The mosquitos and midges weren't bothering him.

He was sitting on the bank of the river; upright, leaning against a tree, his hat slouched low over his forehead and his head was tilted lazily to one side. There was a cigarette tucked behind his right ear, and another lay balanced between his chin and shoulder. A white cotton shirt, tucked in with due regard for decorum; but he wore no jacket or tie. His black trousers, faded grey and shiny at the knees, were too big for him. Nondescript black shoes, scuffed slightly on the sides. No wallet or keys. Ginger hair curling around his elfin-looking ears and blue eyes that gazed across the river. But he saw nothing, because he was dead.

This was the way the Somerton Man was discovered, at nine in the morning on what was already shaping up to be the hottest July day in living memory.

"Can't you turn up the fan, John?"

"No, Harry, I can't," John responded. "For a start, it doesn't go any higher than that, and if it did, it would probably fly off the ceiling altogether and somebody would get killed."

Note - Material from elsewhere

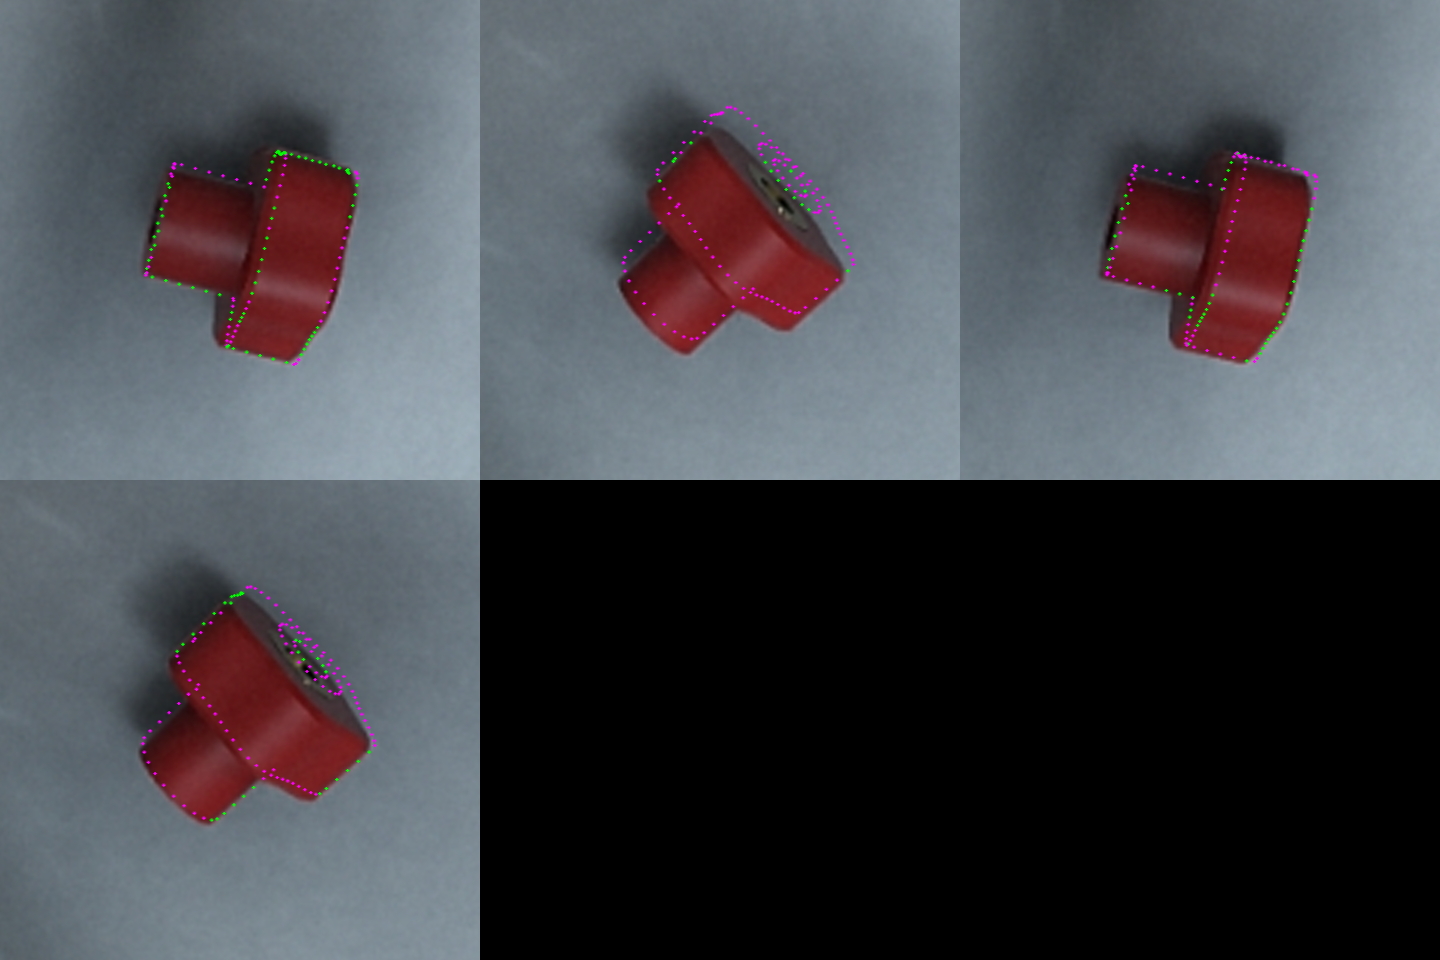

The weather was no less stifling in London that morning. John hadn't spent three years in Afghanistan for nothing and was largely unbothered by the ridiculous weather (he hated the cold more), but Harry, who had come around because her own house didn't have a ceiling fan, was sprawled out miserably on the floorboards. Half of her conversation was complaining about the heat, and the other half was directed at Molly, who was on a nearby sofa with her bare feet up and her laptop on her knees.

It was all of day three of Molly's maternity leave, and already things were not boding well for the six months she'd originally intended to take off. She had worked long weeks - sometimes fifty and occasionally sixty hours - since her university days; even on her honeymoon she'd regularly called the lab to check up on her suspended projects and make sure her temporary replacement wasn't rearranging everything in her absence. Six months off was, John knew, a concept she was having trouble getting her head around. She'd started time on the computer that morning organising spreadsheets; some pointless filing, so far as John understood it, but it was keeping her amused. As he leaned over the back of the sofa to pass her a glass of water, he glanced at the screen and saw she'd moved on to a website of rather patronising pastel colours.

"Daniel," she suddenly said. Harry lifted her head.

"Before I comment, is that a family name or otherwise of sentimental value to you?"


"Then I hate it. The only Daniel I've ever known was a complete prick."

John silently conceded the point. Daniel Hurst from back home had been a complete prick, and he wasn't keen on his firstborn sharing a name with the kid from school whose hobbies included beating up girls - or trying to, as Harry regularly came off best when they scrapped. Harry wasn't familiar with Dan Tate, an old army 'friend' of John's; but on reflection, Dan Tate was a bit of a prick, too.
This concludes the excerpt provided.